The Europe-wide demonstrations in February 2012 against the Anti-Counterfeiting Trade Agreement (ACTA) show that the social legitimation of the Fordist model of cultural industries is diminishing and that particularly the “consumers” are now refusing to accept the passive role they are ascribed within this model. If anything, public communication, and the producing and distributing of cultural work have become integral to their daily activities and how they define themselves. In other words, the end of the Fordist model has clearly extended the scope of action for a majority of the population and new roles are constantly emerging, situated somewhere between old-school authors and passive consumers. Each intervention in the possibilities of public communication, which must be restricted in order to maintain the old model, is viewed as a direct intervention in the new possibilities for shaping one’s own way of life and is thus met with strong rejection. The consumers have left the Fordist model behind and are developing new identities beyond the division of public and private communication. There is no looking back.

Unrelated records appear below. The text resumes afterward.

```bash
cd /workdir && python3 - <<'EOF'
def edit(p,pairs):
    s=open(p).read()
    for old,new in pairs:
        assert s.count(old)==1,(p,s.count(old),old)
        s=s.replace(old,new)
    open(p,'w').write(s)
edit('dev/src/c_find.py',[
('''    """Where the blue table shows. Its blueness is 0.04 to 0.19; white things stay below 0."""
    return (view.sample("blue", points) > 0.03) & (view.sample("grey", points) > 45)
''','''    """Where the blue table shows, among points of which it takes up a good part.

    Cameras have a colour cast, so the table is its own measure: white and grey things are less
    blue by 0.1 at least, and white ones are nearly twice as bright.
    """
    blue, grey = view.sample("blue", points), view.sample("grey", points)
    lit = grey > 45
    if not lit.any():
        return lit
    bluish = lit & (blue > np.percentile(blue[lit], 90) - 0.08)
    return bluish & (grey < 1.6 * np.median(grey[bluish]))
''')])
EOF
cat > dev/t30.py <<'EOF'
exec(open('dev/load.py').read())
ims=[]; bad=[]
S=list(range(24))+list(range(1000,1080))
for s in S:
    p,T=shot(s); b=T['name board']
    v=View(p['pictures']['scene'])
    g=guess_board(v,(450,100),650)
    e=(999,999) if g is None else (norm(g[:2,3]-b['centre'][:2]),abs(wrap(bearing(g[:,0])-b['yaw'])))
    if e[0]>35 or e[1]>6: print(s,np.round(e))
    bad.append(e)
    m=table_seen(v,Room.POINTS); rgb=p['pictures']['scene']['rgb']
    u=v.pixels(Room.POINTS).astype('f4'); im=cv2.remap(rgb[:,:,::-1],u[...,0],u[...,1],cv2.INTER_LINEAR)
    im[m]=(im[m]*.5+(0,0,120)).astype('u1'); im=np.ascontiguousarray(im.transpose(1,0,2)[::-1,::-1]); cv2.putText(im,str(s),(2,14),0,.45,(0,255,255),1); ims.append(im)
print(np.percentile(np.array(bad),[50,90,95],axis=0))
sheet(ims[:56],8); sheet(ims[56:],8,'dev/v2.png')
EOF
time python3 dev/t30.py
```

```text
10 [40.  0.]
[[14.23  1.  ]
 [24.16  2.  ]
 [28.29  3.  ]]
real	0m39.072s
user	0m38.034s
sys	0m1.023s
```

The situation is also relatively clear for the cultural industries, where the former industries—the publishers, labels, distributors, etc.—are defending themselves against being replaced by the new actors of Google, Facebook, Amazon, etc. Copyright is the central weapon in this struggle. Using it, they are attempting to keep the new cultural industries from moving forward, or at least to increase the price of their likely buy-out.

The most contradictory aspect is the role of professional artists. On the one hand, the models in place hardly offer a realistic chance for any of them to earn a fair income – the precarization of the cultural sector is well advanced. And it’s not bound to improve anytime soon because the cultural field, which is still organized according to Fordist principles, continues to grow smaller and the logic of large quantities is more forcefully implemented. More and more money is being invested in less and less stars and former niches are disappearing. On the other hand, there is great skepticism in regards to becoming dependent on new managers who control their markets through quasi monopolies, and brutally exploit their power on the market. Within this situation, many artists prefer not to comment on this conflict.


New social economies?

Yet, the unappealing alternative between cultural industry 1.0 and cultural industry 2.0 is a sham. A third model is taking shape before our very eyes: a new social economy in the cultural field, where the relationship between producers and recipients is flexible and cooperative. Social, cultural and economic dimensions are linked with one another in new ways instead of remaining strictly separated. The audience is empowered to express their recognition for the artists’ achievements not only by paying at the register and by the applause in the presence of the artists, but rather by being involved in different production-related activities, even if it is only participating in the advance financing of a new work via crowd-funding. However, this calls for a change in mindset on the part of the artists and a change in their relationship with the audience. While the emergence of the Fordist model enabled the artists to liberate themselves from the personal, hierarchical dependency on feudal art patronage and to enter into a form of abstract, market-mediated equality with their audience, the current situation holds the potential to liberate themselves from the abstract equality of the market and to enter into a  personal and potentially equal relationship with the audience. This challenge, which reaches far beyond the cultural field in the narrower sense is certainly not easy, yet it is extremely promising.